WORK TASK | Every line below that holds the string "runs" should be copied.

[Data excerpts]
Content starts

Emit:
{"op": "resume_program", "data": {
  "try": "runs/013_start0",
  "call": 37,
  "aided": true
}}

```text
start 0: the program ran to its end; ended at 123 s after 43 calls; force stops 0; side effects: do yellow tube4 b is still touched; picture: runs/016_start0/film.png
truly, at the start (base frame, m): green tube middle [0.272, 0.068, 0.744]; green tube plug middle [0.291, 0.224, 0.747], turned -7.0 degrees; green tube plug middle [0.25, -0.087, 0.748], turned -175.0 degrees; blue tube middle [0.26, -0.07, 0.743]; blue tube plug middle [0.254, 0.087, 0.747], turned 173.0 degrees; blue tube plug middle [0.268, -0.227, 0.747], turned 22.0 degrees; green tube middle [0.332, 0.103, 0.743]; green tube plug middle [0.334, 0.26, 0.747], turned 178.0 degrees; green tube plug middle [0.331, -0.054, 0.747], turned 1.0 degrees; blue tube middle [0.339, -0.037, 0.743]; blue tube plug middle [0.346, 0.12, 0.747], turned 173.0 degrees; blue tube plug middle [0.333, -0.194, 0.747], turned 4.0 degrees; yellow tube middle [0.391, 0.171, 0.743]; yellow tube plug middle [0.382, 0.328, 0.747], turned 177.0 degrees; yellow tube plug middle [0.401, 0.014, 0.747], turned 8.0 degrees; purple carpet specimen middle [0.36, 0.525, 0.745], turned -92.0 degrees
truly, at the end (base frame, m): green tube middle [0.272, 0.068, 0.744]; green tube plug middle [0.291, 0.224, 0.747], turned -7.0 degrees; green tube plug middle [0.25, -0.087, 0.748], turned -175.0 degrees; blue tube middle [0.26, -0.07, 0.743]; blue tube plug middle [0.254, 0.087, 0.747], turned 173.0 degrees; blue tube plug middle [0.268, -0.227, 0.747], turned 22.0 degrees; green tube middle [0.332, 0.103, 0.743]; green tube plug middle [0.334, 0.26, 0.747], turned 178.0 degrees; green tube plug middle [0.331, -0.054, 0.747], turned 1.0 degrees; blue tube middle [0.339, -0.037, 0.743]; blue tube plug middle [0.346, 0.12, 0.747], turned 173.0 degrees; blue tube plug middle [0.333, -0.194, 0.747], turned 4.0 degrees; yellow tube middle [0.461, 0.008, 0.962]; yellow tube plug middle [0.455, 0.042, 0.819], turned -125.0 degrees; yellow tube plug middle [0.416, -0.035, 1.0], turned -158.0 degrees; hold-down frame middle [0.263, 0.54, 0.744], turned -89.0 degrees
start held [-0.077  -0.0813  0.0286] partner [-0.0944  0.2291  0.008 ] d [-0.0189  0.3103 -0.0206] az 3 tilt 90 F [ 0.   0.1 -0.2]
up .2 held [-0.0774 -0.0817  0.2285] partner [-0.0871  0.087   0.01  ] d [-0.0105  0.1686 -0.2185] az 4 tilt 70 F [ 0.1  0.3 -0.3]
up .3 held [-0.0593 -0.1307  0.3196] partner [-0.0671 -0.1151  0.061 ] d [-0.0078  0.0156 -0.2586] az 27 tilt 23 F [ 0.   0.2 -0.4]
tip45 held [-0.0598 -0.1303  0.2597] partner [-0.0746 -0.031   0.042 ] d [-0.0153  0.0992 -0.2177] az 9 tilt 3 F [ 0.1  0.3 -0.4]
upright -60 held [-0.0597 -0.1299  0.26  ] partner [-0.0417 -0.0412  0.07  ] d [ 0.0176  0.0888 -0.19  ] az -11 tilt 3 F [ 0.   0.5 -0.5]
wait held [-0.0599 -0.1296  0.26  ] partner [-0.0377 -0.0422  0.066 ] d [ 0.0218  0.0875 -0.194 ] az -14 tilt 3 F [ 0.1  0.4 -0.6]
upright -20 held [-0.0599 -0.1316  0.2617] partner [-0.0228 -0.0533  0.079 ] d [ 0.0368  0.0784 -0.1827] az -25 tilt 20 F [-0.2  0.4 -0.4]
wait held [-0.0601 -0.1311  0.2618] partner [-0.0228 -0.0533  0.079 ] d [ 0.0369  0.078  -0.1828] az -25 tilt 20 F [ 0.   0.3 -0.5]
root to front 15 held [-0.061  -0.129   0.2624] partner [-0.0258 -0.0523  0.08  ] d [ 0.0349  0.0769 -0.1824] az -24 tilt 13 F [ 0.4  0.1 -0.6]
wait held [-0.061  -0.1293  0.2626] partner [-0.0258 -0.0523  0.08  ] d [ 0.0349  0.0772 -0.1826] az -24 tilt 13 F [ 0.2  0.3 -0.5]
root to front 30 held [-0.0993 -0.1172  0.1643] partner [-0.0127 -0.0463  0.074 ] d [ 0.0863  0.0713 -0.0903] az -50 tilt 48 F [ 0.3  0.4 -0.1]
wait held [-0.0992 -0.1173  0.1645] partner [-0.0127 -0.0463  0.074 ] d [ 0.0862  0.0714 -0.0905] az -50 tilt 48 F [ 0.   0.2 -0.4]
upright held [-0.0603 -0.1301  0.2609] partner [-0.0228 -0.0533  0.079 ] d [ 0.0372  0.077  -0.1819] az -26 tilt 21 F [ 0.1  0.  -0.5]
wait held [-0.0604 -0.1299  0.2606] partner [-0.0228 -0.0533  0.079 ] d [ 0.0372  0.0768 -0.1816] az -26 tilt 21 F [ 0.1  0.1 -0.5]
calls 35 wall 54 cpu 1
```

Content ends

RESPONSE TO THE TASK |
  "try": "runs/013_start0",
start 0: the program ran to its end; ended at 123 s after 43 calls; force stops 0; side effects: do yellow tube4 b is still touched; picture: runs/016_start0/film.png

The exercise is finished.